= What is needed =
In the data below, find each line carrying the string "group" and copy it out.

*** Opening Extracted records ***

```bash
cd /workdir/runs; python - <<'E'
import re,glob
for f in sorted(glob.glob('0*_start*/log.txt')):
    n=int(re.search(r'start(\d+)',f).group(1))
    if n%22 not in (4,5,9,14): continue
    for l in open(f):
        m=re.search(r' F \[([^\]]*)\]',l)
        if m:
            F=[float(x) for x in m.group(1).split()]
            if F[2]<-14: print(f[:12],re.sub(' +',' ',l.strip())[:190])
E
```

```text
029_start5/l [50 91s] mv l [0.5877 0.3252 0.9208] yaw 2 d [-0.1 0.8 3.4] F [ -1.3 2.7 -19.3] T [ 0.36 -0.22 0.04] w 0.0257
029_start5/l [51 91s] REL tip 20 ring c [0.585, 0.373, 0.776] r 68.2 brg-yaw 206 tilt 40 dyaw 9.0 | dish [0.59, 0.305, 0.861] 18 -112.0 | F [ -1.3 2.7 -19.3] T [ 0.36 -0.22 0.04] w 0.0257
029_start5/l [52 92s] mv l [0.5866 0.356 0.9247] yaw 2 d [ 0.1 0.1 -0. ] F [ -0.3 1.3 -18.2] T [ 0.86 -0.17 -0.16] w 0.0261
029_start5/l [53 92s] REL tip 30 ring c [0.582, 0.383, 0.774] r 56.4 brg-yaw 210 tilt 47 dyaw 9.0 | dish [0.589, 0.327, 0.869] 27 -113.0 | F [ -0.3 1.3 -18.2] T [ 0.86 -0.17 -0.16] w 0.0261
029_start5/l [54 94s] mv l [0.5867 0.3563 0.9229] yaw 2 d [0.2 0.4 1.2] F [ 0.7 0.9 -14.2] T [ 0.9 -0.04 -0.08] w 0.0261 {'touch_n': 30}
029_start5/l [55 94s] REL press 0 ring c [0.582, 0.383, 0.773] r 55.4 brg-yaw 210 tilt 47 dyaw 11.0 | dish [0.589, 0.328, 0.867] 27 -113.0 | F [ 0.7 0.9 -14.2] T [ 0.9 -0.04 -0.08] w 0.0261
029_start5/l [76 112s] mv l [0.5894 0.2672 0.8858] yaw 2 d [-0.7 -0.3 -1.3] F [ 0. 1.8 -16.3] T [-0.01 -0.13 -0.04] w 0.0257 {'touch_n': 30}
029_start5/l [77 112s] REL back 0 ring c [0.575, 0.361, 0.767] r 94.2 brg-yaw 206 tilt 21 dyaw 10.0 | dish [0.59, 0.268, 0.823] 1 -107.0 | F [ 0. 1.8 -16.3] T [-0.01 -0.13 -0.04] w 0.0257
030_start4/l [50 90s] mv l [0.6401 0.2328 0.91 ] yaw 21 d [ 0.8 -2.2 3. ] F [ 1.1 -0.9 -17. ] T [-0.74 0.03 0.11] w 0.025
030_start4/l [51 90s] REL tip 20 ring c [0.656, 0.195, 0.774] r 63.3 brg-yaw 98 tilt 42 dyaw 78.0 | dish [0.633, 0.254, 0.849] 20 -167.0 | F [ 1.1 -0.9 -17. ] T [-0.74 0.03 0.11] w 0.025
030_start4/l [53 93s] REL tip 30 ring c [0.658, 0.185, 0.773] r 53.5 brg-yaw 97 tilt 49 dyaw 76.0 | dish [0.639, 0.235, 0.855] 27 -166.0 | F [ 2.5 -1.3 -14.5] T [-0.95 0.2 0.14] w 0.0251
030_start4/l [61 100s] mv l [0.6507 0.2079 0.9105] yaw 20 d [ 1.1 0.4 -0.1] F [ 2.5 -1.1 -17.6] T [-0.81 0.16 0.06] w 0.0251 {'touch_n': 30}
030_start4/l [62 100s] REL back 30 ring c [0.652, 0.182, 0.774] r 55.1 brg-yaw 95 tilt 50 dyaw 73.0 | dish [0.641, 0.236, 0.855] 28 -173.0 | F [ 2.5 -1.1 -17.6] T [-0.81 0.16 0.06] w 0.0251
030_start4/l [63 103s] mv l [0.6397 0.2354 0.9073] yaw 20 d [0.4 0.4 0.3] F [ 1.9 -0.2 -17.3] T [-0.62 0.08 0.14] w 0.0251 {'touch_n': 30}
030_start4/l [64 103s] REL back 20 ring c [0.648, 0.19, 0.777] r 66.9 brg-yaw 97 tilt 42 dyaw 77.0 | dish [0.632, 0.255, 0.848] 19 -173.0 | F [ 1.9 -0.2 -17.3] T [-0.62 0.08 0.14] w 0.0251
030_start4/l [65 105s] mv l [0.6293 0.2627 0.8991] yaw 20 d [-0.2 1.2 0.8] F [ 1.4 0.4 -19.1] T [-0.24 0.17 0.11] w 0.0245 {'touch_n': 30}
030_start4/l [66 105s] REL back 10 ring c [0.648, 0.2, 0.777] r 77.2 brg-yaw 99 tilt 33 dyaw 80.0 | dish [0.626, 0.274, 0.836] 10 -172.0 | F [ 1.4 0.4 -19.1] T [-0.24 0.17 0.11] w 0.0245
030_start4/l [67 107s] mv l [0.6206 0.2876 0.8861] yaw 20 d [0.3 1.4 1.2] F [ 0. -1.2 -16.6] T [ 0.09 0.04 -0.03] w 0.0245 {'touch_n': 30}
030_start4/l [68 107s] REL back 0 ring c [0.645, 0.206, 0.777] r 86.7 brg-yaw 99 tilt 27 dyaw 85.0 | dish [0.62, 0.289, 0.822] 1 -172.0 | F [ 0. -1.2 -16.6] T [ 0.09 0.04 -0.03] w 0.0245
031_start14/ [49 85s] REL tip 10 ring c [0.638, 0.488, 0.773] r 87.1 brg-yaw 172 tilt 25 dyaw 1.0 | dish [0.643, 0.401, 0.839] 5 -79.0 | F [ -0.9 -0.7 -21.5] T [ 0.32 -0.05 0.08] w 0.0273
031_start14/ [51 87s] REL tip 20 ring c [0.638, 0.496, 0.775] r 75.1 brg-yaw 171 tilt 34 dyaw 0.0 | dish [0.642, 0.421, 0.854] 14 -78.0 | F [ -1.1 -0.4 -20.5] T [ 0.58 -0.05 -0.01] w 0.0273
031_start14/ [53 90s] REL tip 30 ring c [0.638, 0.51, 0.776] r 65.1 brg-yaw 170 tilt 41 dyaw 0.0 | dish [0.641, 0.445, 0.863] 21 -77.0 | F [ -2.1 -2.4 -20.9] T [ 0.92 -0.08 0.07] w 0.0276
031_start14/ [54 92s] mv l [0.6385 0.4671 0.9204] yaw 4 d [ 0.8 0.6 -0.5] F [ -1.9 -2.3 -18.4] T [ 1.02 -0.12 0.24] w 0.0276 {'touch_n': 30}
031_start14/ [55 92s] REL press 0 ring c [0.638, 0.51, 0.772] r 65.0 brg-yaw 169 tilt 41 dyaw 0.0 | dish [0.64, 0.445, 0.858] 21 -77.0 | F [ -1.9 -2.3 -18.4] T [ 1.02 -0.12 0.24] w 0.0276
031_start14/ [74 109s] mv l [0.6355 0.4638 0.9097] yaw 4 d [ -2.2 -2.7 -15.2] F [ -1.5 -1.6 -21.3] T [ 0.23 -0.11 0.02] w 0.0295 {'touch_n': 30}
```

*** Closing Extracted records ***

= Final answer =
    n=int(re.search(r'start(\d+)',f).group(1))
            F=[float(x) for x in m.group(1).split()]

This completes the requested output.